Sa vie de petite fille: un conte de fées…

… mais sans les fées

Ni chien, ni chat, ni oiseau, « parce que c’est sale et que ça fait du bruit », lui serine Marâtre, aussi bête que méchante. Sale comme les cheveux longs, c’est pourquoi ceux de Poulette, comme la surnomme son papa, qui lui donne de temps à autre, quand même, un peu d’affection, sont coiffés « à la Jeanne d’Arc »: un bol sur la tête, et on coupe autour. Elle est à peine âgée de 10 ans quand Marâtre, aussi bête que méchante, balance dans les WC, rien que pour lui faire de la peine, le seul animal admis dans la maison: un vieux poisson rouge (silencieux et propre) qui tourne avec application dans son bocal depuis des années.

Marâtre tire la chasse. Oscar disparaît, emporté dans le tourbillon. Terrorisée par Marâtre, sous le choc, Poulette ne proteste même pas. Elle exprimera sa peine et son désespoir plus tard, seule, dans sa chambre. Son refuge. Et demandera pardon à Oscar de n’avoir pas pu, pas su le protéger.

Lors d’une de ces sinistres promenades du dimanche, jour maudit où elle s’ennuie tellement car il n’y a pas école, son père et Marâtre, aussi bête que méchante, l’emmènent à la SPA de Gennevilliers, comme ça, « en visite », juste pour passer le temps. Coup de foudre pour un berger allemand — déjà, elle connaît toutes les races, grâce à sa bible, Le Guide marabout des chiens. Elle en rêve, du gros, de toutes ses forces. S’il arrivait malheur à Marâtre, aussi bête que méchante, elle réussirait bien à convaincre son père. Mais, déjà athée, elle ne peut même pas espérer un geste de là-haut. Nous ne saurons pas ce qu’est devenu le berger. Elle y pense encore, et le revoit tournant dans son petit box.

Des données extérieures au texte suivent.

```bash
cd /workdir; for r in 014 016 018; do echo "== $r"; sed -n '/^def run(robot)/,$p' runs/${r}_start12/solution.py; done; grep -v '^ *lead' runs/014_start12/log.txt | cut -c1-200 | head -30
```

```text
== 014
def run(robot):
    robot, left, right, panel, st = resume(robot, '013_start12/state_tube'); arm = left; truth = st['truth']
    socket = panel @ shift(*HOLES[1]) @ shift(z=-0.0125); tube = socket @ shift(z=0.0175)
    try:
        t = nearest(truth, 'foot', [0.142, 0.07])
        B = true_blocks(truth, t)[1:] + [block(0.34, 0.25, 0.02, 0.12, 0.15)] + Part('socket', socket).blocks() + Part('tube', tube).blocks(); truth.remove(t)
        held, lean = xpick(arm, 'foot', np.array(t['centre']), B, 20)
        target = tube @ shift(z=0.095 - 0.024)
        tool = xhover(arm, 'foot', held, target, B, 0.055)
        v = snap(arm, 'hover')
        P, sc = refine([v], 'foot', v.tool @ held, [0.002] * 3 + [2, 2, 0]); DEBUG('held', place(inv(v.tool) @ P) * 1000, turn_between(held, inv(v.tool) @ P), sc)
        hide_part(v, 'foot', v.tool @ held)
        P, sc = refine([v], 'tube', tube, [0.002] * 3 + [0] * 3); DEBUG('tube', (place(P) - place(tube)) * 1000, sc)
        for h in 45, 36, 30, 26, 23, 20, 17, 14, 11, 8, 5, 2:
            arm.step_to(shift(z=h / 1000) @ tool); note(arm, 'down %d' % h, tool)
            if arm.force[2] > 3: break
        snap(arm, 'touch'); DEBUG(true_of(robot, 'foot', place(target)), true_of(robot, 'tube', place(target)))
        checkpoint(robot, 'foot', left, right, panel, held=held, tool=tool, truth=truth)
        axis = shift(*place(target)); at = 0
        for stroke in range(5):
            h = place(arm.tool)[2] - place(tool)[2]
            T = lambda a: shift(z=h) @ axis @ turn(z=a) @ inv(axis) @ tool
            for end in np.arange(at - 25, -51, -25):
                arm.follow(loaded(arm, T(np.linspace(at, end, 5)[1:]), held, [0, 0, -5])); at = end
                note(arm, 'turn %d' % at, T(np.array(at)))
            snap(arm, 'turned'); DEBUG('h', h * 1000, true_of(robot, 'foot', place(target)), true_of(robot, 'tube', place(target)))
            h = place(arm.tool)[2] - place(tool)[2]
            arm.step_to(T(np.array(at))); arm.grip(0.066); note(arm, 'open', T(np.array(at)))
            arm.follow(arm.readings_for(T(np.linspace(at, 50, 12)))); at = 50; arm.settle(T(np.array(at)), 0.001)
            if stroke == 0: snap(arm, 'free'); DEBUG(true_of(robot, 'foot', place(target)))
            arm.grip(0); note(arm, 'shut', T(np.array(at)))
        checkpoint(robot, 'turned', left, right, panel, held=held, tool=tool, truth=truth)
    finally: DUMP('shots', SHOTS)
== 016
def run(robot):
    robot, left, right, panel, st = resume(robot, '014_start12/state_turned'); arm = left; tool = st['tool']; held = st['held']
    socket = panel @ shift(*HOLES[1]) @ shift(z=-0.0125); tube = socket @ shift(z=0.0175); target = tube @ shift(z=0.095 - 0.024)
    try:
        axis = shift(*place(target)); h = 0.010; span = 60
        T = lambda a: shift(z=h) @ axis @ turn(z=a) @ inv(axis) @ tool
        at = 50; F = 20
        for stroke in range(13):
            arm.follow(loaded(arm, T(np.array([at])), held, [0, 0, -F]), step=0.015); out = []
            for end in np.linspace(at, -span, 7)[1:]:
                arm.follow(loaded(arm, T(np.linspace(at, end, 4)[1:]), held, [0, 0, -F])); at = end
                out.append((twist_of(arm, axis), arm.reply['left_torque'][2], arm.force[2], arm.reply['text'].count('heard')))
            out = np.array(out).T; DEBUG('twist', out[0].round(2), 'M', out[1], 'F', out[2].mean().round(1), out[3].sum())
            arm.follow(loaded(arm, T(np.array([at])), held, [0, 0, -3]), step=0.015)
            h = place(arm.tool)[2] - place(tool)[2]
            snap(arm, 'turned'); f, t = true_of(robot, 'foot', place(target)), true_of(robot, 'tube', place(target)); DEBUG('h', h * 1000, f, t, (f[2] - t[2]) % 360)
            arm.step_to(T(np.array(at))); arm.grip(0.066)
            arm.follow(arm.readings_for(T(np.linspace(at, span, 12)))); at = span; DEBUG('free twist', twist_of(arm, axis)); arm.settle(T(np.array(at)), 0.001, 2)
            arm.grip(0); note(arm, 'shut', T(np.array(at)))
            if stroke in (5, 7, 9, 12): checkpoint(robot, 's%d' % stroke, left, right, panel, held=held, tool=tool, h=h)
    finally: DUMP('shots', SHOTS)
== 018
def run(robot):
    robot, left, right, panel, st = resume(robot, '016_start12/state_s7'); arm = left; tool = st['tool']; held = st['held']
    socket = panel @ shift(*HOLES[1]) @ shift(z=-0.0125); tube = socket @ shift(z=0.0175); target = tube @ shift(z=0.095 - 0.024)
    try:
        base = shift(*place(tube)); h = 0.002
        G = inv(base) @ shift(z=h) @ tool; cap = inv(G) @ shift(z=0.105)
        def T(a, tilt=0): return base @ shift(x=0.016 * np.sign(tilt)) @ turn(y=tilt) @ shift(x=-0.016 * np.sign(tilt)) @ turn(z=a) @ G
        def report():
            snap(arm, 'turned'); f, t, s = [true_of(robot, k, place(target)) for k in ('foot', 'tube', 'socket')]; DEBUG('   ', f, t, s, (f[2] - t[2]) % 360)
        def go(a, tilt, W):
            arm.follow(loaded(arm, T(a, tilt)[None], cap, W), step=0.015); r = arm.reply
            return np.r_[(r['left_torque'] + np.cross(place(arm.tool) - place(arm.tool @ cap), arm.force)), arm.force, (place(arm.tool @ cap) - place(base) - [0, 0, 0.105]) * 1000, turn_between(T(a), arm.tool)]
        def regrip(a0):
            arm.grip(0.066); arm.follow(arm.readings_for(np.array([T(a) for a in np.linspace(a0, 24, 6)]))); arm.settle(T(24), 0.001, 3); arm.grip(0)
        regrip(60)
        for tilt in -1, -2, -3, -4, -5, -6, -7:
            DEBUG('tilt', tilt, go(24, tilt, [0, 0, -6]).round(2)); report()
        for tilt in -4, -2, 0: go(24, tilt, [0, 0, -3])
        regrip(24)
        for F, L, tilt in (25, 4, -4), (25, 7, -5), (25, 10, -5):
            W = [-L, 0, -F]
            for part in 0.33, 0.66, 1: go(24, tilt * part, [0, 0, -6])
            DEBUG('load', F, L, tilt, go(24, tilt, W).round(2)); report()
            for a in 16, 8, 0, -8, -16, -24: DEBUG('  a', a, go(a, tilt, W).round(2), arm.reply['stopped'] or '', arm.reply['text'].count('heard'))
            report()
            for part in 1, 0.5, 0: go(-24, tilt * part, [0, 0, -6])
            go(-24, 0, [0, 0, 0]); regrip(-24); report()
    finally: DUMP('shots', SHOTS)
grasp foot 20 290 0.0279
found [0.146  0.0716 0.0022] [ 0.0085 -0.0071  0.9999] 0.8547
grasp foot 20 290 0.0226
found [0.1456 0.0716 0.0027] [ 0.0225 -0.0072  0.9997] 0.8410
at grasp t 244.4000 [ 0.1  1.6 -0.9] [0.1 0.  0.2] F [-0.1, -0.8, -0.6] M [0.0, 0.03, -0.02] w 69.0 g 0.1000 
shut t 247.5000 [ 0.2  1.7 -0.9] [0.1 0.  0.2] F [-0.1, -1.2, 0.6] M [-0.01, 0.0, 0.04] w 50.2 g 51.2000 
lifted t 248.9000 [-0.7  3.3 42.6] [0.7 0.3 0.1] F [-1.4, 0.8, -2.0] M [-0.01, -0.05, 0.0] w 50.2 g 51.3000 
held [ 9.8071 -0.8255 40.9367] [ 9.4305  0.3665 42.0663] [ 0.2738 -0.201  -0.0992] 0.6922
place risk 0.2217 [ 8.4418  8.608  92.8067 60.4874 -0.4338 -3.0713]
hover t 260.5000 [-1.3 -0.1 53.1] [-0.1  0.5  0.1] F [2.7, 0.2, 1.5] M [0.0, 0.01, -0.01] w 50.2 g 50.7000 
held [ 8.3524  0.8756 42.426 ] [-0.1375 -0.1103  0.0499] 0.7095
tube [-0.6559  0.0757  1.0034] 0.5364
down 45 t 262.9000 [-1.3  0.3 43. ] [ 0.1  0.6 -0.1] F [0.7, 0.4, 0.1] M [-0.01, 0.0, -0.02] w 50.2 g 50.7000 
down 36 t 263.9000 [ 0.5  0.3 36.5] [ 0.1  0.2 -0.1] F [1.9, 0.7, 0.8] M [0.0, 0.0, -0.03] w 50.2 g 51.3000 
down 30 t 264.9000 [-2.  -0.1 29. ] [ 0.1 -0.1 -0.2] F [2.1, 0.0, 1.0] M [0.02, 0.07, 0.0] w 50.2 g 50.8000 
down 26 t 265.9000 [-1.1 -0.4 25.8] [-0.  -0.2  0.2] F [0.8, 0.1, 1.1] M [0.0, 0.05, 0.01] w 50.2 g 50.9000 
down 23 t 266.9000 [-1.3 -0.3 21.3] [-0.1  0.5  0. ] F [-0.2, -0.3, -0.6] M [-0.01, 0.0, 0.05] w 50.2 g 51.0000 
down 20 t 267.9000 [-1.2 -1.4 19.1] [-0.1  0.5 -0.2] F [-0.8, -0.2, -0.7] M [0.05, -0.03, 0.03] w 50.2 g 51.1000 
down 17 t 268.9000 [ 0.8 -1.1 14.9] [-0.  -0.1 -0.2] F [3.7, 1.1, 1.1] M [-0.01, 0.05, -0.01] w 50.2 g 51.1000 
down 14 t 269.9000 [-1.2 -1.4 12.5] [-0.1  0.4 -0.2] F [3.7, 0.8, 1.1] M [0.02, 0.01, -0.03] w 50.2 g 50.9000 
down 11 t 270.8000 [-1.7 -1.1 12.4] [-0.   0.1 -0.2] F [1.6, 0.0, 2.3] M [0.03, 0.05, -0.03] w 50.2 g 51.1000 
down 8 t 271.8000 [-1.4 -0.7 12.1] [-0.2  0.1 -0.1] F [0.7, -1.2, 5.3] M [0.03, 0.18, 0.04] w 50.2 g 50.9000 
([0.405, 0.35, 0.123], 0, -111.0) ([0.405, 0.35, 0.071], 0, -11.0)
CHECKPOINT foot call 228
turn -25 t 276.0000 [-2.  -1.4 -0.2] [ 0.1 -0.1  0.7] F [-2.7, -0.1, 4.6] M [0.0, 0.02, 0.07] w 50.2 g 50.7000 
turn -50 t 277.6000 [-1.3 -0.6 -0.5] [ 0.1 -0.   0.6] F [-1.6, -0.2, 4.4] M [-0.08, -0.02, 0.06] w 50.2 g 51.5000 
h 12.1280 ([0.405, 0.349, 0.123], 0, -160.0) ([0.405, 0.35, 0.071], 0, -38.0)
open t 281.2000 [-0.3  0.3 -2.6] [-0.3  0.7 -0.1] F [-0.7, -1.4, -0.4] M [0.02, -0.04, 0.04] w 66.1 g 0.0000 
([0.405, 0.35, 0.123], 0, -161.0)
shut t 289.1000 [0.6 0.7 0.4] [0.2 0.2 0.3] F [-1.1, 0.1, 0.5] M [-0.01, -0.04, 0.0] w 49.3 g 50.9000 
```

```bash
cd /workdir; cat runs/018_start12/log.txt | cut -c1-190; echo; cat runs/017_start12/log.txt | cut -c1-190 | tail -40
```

Elle vole de l’argent dans le porte-monnaie de Marâtre pour acheter Hara-Kiri, puis Charlie Hebdo. Comme c’est toutes les semaines, elle vole toutes les semaines, c’est pas sa faute. Elle se jette sur l’édito de Cavanna, « Je l’ai pas lu, je l’ai pas vu, mais j’en ai entendu causer… », et même, comprend tout. Quand elle sera grande, elle se mariera avec lui, et ils feront le journal ensemble. Et ils auront plein d’animaux dans leur grand jardin.

Elle a l’âge qu’on lui donne, divisé par 7 — et non multiplié, à l’inverse des chiens.

Aujourd’hui, Poulette s’est bien rattrapée, et a une vague idée de ce qui peut se rapprocher du bonheur. Elle a les cheveux longs, et plein de Puces. À la fois chez elle, mais aussi, depuis mai 1993, tous les mercredis, dans Charlie Hebdo, en vente en kiosques et chez tous les bons marchands de journaux, 3 euros.